Offering computer support services to small businesses

Know Your Worth

Article from Issue 160/2014
Author(s):

maddog advises computer-savvy students to explore business opportunities as a way to earn money for education.

I have been coaching a small group of university students on how to start up a computer support business as a part-time job to help finance their education. These students are only in their first or second year of university, but they have been using computers most of their lives.

When I mentioned some pricing models, the students told me that the prices were too high and that they could never charge such rates for the type of work I suggested. Often, they did work for their family and friends, and they did not think they could ask the rates I was suggesting.

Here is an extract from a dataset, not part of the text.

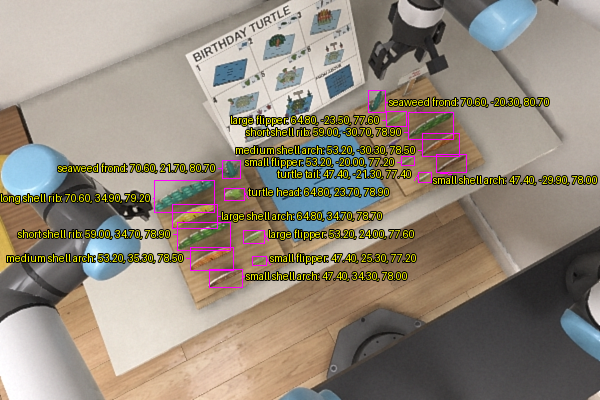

In such situations, you have to look at the value of your work to the customer and what they would have to pay if they took their business some other place. Where I live, just opening a desktop computer costs US$ 90, even if no actual repair work is done. However, that type of expense is not the value of the work, just the cost. The value would be if the customer had to buy an entire equivalent computer system and regenerate all of the data on the disks to get back to where they were when the system failed, compared with someone fixing the system and retaining their data.

Of course, that would be the extreme value, and before customers paid that amount of money to you, they might look for other solutions and other solution providers, as well as actually try to fix the problem themselves. This is where free market competition comes into action.

On the other end of the scale are people who bring their computer problems to you every time because you fix the problem "for free." In this case, the value of the solution is the same, but the cost to the "customer" is zero. They won't take their problems any other place or even try to understand what is going on, because you work for free.

I do not advocate trying to make a business from selling services to your friends and family. I advocate making a business from selling computer services to businesses – particularly small and medium-sized businesses – which in most countries of the world make up 80-90 percent of businesses. These people need to use computers, but they would much rather use them just as a tool and let other people manage and service the computers for them. This is one of the things that is driving the cloud business today.

Many college students do not value the knowledge that they already have. True, some students think they know much more than they really do, but a lot of computer science university students (and even high school students) can take apart a desktop system, replace a disk drive, transfer the data from a failing disk to a new one, and do most (if not all) of the work for setting up computers for a small business. There is value in such knowledge.

I have gone into many small businesses and seen the way they have set up their systems – with a rat's nest of unlabeled cables, no interruptible power supply or power surge protection, and other things that make me cringe.

So, to university students, I say: Do these small businesses a favor and sell them your time and assistance to help them run their computers more efficiently. Help them do backups so they don't lose all their data when a virus hits. Help them filter out spam, help them install new versions of the operating system, or even find new applications so they can do business more productively. Help them set up a secure and effective WiFi network.

When you charge too little for your time, you decrease the perceived value of the work, which relates to the value of your time. The more you charge per hour, the fewer hours you have to work to make the same amount of money. Those saved hours could be spent improving and adding to your skills.

People may find it odd that a Free Software person like me is advocating charging for services, but writing Free Software is different. Many people write Free Software because they are receiving compensation in ways other than just money, but typically when a business brings you a problem, the only compensation you get is money.

I always recommend pricing your services high. You can always discount rates, but it is very hard to raise them when the customer laughs and tells you how "cheap" you are. Carpe Diem!

The Author

Jon "maddog" Hall is an author, educator, computer scientist, and free software pioneer who has been a passionate advocate for Linux since 1994 when he first met Linus Torvalds and facilitated the port of Linux to a 64-bit system. He serves as president of Linux International®.